Sam Altman, the chief executive of ChatGPT-maker OpenAI, is reportedly willing to hand the US government a slice of his company — but only under certain conditions.

According to Fox News (and matching coverage from AOL.com), Altman wants to negotiate a 5% stake in OpenAI for the United States, contingent on the company's competitors agreeing to a key provision. In other words, the offer is not unconditional: rival AI firms would need to sign on to the same terms before Altman moves ahead.

Yahoo Finance frames the same development slightly differently, reporting that OpenAI would offer the Trump administration a 5% equity stake, and that other AI firms could follow suit. That detail suggests the arrangement is being floated not as a one-off, but as a potential template for how leading artificial intelligence companies might tie themselves to the federal government.

The sources available here are brief and do not spell out what the "key provision" is, how such a stake would be structured, or whether the government has responded. Those specifics remain unconfirmed in the reporting provided.
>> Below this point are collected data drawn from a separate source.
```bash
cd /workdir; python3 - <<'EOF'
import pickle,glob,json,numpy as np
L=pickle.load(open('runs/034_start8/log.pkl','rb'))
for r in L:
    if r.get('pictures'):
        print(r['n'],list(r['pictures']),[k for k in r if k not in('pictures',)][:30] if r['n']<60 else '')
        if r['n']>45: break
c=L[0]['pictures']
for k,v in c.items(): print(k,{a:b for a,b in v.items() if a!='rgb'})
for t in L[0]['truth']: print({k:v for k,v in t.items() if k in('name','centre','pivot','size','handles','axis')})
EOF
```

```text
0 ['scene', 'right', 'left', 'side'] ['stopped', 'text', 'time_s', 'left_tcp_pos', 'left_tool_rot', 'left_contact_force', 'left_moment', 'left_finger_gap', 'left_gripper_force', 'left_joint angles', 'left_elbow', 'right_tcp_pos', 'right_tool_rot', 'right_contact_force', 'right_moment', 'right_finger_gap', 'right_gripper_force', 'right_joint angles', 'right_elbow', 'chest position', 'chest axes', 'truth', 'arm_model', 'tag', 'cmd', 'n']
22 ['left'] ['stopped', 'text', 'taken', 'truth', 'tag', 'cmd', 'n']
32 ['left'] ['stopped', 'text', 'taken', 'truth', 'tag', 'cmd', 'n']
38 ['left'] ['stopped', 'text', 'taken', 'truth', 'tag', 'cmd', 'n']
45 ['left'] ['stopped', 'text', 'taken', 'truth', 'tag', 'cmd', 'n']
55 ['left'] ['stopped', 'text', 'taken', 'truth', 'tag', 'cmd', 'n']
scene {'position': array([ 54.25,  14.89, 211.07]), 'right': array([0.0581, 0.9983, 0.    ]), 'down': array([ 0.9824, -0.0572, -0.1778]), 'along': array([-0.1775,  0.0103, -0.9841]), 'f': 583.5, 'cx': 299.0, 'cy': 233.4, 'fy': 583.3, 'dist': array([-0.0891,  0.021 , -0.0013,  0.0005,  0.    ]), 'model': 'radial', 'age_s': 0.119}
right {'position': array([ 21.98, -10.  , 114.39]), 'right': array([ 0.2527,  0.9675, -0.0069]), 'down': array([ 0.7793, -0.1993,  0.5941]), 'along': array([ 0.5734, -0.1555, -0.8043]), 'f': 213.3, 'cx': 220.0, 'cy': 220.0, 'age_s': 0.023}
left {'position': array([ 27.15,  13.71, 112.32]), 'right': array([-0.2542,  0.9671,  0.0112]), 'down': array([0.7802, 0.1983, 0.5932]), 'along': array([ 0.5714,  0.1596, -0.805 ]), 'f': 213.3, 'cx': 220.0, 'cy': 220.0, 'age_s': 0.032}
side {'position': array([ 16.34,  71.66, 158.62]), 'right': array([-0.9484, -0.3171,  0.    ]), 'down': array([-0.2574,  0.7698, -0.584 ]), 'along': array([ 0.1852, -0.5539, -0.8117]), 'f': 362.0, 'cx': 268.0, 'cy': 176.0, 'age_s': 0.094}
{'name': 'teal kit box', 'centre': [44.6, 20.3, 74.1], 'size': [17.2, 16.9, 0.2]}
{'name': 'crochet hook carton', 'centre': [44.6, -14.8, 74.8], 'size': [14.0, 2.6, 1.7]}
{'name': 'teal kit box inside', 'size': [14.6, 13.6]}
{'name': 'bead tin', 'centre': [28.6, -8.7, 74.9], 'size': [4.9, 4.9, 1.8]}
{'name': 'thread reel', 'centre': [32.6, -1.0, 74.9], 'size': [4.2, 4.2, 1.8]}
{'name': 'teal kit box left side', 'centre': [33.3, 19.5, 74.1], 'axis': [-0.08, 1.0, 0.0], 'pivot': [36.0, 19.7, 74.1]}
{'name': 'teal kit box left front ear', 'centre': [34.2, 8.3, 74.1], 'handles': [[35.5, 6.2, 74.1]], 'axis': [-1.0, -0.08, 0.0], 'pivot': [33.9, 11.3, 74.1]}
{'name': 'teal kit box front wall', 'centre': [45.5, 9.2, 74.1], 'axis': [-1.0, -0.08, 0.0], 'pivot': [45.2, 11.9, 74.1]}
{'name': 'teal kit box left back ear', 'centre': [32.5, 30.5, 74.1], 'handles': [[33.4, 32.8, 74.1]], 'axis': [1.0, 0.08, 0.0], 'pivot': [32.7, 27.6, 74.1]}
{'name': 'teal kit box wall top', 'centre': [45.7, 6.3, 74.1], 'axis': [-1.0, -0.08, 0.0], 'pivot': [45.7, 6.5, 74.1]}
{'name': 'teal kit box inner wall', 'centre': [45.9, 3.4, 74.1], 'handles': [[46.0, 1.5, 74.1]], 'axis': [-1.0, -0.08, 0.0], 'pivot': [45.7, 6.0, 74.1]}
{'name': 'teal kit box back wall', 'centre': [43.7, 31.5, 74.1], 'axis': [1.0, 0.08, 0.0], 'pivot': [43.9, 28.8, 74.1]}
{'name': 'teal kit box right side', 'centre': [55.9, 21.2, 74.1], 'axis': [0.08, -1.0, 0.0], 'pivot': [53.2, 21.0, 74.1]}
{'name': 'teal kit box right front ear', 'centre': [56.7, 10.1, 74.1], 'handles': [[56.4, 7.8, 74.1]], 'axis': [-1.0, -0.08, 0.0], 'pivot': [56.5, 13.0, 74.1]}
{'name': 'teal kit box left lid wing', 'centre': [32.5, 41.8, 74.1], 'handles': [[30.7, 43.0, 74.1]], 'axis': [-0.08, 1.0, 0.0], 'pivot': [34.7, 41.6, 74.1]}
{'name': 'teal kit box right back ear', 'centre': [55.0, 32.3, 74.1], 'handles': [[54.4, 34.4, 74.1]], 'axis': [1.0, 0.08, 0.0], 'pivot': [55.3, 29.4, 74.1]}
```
Still, the basic idea is striking. It would be unusual for the US government to hold an ownership position in one of the most valuable private companies in the fast-moving AI industry, and doing so would blur the usual line between regulator and shareholder.

Why it matters: if a government takes an equity stake in the very AI companies it is meant to oversee, the terms of that deal could reshape how power, profit, and public accountability are shared in the technology expected to define the coming decade.